ОКОЛО

Должно быть, уже более грустное, талое утро, чем отчаявшаяся, мраморная ночь. Тени, что столько часов с нежностью плавно скользили по открытым плечам, бледнеют, тонут в сыром предрассветном воздухе, торопливо седеющем, густом, почти непроницаемом даже для настойчивого освещаемого города. Издалека волнами набегает безразборчивый гул прекрасного бытия, то раздражающе набирая силу, то, напротив, почти исчезая, он замирает, и проходит далее, сквозь, этот последыш кем-то верно прожитых минут. Облагороженный сквер, столь же одинокий, как и я в нем, равнодушно приютил наверняка не единственного на его длительной памяти героя, оставшегося без места в романе. Искушенный автор вычернил за ненадобностью мою сюжетную линию, отнял шанс изменить ход действия, подверг забвению целиком. И я здесь, хотя меня и нет, принимаю правила игры, отринув возможность бегства в иное повествование, согласный быть лишь воспоминаниями о самом себе.

Мокрая, мягкая трава ложится под меня, отдавая свой неистребимый сок и запах, едва ощутимый из-за вечного бензинового душка, что часто тактично не замечаешь. Я жестоко сжимаю податливый частокол травинок пальцами, вырываю вместе с землей, мешаю в ладонях до однородной массы, и кидаю измусоленные комья в тоскующую по классицизму урну. И в целом, надо мной, распластанном наподобие свежего трупа на столе у патологоанатома, смыкаются кроны огромных застывших деревьев, что дарит мне искусно и со строгим вкусом возведенную усыпальницу, этакий природный склеп. Я не развлекаюсь, но нуждаюсь в объяснении.
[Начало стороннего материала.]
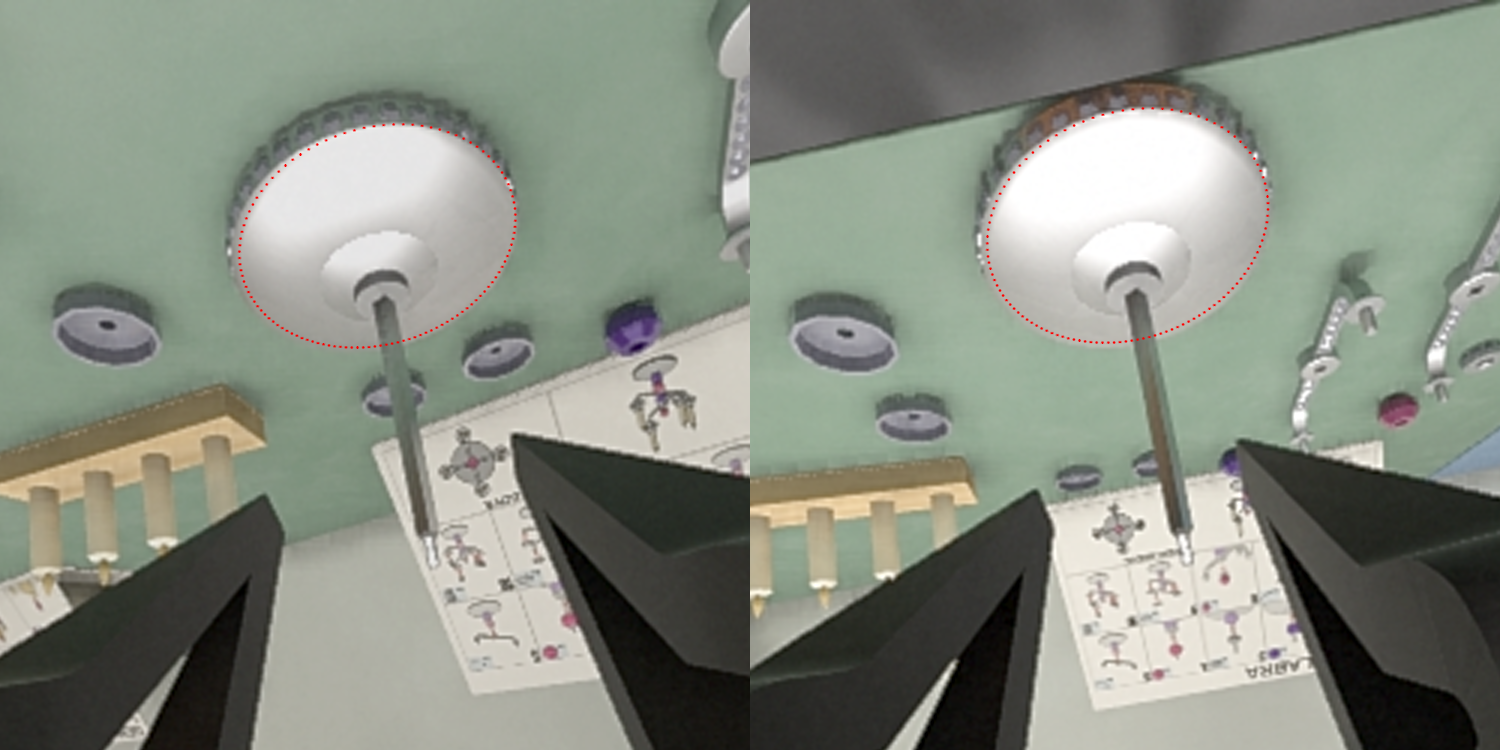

И чувствую, как обильно по гладкой, теплой спине ползет холодный пот, призывая плотнее к телу импровизированный саван из дорогой сорочки.

Светлеет вовсю, но само солнце и его всегда готовый холст-небосклон, нынче упрятаны в чулан из припухших синеватых туч, и ни луча не высвечивает, ни оттенка не проявляется по размякшей линии горизонта. Равномерно мертвенно, апофеоз монохромности, торжество столь милой богоборцам аскезы. Так и со мной здесь сплошь печаль, и говорят, что я еще не стар, однако и юность рядом не лежит. Позади, в терпеливо гибнущей темноте остается многое, столько, что я не в силах собрать. Где-то в прочих местах, тоже, однако, испещренных дугами широты и долготы, по возвращению дня засыпают цветы лотоса, за тонкими лепестками скрывая трепещущую сердцевину. Но не уверен, получится ли, вслед за следами Будды, спасти сокровенное от вносящего разлад и дающего отличия света. Пропетые незнакомые мотивы, помеченные расклады, сыгранные партии, сорванные одежды, выброшенные шансы, потерянные удачи, с кровью вырванные из сердца чувства — складываю. Мерзко на сухой язык отдает лукавым романтизмом нахлынувшая обреченность на память, избавляет же то, что моей потери, и даже потери меня, не заметит никто кроме.

И вот, погребен под пушистым, осязаемым туманом, с исключительной щедростью брошенным кругом. Отдавал, забываясь, веря, что без конца, без края, а мир оказался удивительно мал, да и сам я не избежал границ, очутился в пределах. Надо бы подниматься, спешить домой, к преданным вещам, изученным и понятным, наполненным углам, давно избранным среди подобий единицам. Близко от жилья, но опасно далек от покоя, я не решаюсь перевернуть собственной страницы, откладываю сущую надобность на срок. Что ожидает за поворотом, какая очередная бумажная коллизия оцарапает лихо заточенной кромкой листа? Банальней разве что взаправду умереть.